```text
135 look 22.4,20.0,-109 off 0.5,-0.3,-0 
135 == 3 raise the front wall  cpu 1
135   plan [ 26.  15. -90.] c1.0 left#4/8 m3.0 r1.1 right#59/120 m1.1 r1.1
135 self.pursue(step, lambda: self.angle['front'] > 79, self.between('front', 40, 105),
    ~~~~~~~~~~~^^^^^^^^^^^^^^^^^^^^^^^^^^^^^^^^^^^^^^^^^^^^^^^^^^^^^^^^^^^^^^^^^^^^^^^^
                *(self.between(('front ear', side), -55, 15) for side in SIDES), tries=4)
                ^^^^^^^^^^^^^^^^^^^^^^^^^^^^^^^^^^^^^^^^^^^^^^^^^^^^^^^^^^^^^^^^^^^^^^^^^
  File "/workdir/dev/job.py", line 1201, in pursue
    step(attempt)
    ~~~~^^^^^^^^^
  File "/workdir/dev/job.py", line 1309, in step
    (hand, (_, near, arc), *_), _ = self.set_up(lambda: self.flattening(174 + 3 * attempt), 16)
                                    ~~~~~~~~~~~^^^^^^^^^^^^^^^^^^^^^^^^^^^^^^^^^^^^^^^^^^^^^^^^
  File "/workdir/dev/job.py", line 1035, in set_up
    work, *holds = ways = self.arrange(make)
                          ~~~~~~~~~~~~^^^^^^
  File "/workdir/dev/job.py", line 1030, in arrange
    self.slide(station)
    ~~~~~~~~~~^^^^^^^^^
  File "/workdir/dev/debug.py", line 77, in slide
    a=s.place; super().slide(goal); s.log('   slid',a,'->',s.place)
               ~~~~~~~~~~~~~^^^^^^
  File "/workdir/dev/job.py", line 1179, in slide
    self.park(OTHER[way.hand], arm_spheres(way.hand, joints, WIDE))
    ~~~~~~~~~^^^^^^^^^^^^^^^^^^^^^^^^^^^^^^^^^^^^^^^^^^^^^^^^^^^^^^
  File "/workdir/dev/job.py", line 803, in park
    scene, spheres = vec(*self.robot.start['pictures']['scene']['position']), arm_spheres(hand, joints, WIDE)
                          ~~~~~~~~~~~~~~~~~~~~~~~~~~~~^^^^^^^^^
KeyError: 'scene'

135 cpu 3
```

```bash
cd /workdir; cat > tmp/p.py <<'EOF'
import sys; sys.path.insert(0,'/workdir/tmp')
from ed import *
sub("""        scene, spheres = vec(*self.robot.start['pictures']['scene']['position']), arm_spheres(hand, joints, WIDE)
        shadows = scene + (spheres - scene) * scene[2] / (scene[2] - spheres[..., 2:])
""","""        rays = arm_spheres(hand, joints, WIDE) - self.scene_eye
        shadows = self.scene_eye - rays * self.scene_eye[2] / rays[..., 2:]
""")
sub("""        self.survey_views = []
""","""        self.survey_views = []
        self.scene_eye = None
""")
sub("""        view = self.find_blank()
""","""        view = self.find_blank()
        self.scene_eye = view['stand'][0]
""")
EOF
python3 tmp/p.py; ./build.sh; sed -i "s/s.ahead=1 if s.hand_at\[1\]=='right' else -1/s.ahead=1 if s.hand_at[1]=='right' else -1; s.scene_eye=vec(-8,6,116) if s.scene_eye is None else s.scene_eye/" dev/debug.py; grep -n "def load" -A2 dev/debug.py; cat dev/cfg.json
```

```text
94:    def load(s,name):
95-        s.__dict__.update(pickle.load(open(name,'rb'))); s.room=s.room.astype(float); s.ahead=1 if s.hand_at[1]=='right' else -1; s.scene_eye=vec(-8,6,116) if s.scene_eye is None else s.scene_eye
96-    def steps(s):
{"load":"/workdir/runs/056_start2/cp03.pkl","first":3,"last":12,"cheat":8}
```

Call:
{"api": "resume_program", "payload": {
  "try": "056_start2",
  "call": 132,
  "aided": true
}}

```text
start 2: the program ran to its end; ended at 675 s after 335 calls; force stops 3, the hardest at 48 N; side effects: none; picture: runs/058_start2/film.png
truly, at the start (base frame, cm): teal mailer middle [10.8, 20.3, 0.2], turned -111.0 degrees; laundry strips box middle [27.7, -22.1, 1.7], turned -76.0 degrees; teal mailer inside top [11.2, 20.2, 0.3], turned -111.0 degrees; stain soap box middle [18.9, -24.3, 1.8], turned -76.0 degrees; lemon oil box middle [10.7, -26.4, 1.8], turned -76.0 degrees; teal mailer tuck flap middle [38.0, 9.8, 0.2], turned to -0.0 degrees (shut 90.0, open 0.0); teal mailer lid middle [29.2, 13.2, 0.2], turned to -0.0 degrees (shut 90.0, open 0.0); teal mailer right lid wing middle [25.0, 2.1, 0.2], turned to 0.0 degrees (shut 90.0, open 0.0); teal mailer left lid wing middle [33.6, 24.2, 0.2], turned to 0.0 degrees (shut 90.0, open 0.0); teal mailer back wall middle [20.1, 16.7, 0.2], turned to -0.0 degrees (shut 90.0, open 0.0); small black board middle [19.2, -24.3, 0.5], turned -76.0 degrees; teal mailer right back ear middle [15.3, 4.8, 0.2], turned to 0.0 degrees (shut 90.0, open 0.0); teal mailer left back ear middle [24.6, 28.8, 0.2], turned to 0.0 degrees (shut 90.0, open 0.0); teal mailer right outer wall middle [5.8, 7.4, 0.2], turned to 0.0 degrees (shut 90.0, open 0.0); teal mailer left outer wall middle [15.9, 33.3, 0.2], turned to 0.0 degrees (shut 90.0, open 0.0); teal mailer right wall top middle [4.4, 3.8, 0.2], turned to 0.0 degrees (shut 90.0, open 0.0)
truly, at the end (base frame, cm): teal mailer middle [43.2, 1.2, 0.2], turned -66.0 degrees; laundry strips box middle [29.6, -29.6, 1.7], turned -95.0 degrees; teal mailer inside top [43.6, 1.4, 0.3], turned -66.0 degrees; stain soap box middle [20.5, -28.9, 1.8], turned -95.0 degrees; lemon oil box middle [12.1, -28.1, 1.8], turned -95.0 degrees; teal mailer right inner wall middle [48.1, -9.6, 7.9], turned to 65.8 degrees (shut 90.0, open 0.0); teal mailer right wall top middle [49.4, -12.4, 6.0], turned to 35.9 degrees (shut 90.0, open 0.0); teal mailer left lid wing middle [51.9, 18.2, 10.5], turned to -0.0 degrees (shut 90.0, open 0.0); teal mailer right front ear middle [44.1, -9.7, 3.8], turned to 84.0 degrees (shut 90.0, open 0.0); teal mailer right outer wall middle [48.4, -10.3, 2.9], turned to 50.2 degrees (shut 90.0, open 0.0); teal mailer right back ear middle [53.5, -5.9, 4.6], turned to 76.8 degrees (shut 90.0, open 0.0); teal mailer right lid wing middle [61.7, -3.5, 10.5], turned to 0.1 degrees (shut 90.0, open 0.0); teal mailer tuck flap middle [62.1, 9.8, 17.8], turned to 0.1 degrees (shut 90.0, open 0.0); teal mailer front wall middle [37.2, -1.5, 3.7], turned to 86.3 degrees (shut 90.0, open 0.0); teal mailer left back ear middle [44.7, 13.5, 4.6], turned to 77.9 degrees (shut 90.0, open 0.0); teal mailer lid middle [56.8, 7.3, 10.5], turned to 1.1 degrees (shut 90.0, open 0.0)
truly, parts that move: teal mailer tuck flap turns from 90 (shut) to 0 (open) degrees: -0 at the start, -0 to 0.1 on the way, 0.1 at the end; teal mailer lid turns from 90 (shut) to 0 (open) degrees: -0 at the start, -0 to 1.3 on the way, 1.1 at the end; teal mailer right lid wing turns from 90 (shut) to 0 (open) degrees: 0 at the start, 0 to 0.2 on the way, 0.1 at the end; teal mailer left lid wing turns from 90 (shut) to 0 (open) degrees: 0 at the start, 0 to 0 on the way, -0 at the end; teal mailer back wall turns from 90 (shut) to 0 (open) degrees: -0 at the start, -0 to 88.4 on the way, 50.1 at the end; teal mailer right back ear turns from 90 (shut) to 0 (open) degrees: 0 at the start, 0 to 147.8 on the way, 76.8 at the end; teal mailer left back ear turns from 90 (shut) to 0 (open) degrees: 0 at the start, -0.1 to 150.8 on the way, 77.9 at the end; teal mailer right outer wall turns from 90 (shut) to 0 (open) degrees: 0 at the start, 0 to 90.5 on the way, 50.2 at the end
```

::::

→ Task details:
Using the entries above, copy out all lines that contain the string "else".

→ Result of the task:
python3 tmp/p.py; ./build.sh; sed -i "s/s.ahead=1 if s.hand_at\[1\]=='right' else -1/s.ahead=1 if s.hand_at[1]=='right' else -1; s.scene_eye=vec(-8,6,116) if s.scene_eye is None else s.scene_eye/" dev/debug.py; grep -n "def load" -A2 dev/debug.py; cat dev/cfg.json
95-        s.__dict__.update(pickle.load(open(name,'rb'))); s.room=s.room.astype(float); s.ahead=1 if s.hand_at[1]=='right' else -1; s.scene_eye=vec(-8,6,116) if s.scene_eye is None else s.scene_eye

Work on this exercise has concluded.